HFS INT None The key for locating any related hyperfine lines in the HFC table.

The columns of the HFC table are as follows:

Name Type Units Description
TRANSITION INT None Key linking the hyperfine components of a single transition together.
FREQUENCY REAL GHz Hyperfine component frequency.
QUANTUM_NUMBERS STRING None Hyperfine transition quantum numbers.
LINE_STR REAL Debye^2 Hyperfine transition line strength.
LOWER_ENERGY REAL K Hyperfine transition lower state energy.
UPPER_ENERGY REAL K Hyperfine transition upper state energy.
from admit.util.Tier1DB import Tier1DB
t1db = Tier1DB()

The database can be querried either with the searchtransitions method or, for the expert user, the query method.

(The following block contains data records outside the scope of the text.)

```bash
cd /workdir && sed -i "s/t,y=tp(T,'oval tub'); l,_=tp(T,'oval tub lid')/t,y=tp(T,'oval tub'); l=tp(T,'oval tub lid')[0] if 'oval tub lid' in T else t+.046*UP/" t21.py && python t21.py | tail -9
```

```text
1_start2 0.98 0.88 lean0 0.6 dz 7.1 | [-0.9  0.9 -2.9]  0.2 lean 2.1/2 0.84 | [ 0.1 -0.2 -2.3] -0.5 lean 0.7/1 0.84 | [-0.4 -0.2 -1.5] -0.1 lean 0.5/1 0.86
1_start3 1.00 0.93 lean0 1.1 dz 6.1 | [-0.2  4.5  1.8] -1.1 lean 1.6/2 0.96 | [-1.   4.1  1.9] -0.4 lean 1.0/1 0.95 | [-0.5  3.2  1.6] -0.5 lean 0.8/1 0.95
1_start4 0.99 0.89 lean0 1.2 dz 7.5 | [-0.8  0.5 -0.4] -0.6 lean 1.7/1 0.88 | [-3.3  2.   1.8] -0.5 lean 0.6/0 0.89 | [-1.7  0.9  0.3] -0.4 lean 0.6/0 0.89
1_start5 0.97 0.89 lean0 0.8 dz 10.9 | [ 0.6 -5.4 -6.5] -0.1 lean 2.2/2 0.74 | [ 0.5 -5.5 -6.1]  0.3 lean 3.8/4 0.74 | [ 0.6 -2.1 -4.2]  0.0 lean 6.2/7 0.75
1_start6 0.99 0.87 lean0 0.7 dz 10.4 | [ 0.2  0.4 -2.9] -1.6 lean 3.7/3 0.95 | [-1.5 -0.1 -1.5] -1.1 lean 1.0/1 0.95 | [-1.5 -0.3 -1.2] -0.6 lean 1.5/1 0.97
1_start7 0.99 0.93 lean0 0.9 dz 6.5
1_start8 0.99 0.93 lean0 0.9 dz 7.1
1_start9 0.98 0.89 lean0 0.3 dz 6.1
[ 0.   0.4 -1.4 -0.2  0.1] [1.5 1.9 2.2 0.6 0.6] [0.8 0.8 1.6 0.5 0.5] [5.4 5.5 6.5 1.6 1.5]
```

The searchtransitions method takes numerous parameters to constrain the frequency range, energy range, line strength, and species name. See the Tier1DB — Tier 1 molecular line database services. API for details on the parameters. The query method takes a single string, containing an SQL query, as a parameter.

t1db.searchtransitions(freq=[100.0,102.0])  # searches between 100.0 and 102.0 GHz

The results of the query are stored internally in the class and can be returned with the get, getone, or getall methods. The getone and getall methods return a single result (the next one in the list) or all results, respectively. The get method takes a single parameter, an integer specifying how many results to return. The return values are a list (or a list of lists in the case of get (n>1) or getall). Each element in the list are an entry from the database columns. In the case of the query method, the number and type of columns are dependednt on the specifics of the query string. For the searchtransitions method the returned list will have seven entries, one for each of the columns in the above Transitions table.

results = t1db.getall()

The results can be iterated over:

for r in results:
    print r

If any transition has associated hyperfine components the value of the HFS column (column 8 from the searchtransitions method) will be non-zero, the actual value indicating the index for the HFC table. The hyperfine components can be retrieved with the searchhfc method, which takes a single parameter, the HFS key.

for r in results:
    if r[7] > 0:
        hfc = t1db.getall()

The results returned are a list of lists, each inner list containing an entry from columns 2-6 of the above HFC table. Note that the class only holds the results from the most recent query, so it is recommended that the results of a query are fully retrieved before initiating another query.

Identification Confidence

Each identified line will have an associated confidence level that indicates how sure the system is of the identificaiton. The confidence level will be specified as a percentage, with 100% being full confidence and 0% being no confidence, though no line will have either 100% confidence or 0% confidence. Every identification will start at 50% and will have a range of 5%-95%. The following table describes any modifiers.

Description Mod.
It is a tier 1 line +40%
Segment overlaps another line -20%
Segment overlaps a tier 1 line -40%
Hyperfine components/torsional components also ID’d* +20%
Missing hyperfine components/torsional components* -20%
Identified in multiple inputs (spec, stats, pvcorr) +15% ea.

*additional code not in the AT will be needed to determine this.

Unidentified lines will not have a confidence level.

The Summary

Each ADMIT object contains a summary of the data, ATs, and BDPs that it contains, stored in a Summary — Project summary metadata. Summary object. The Summary defines and manages the summary metadata for the ADMIT object, which is ingested by ALMA Archive and also used by data browser.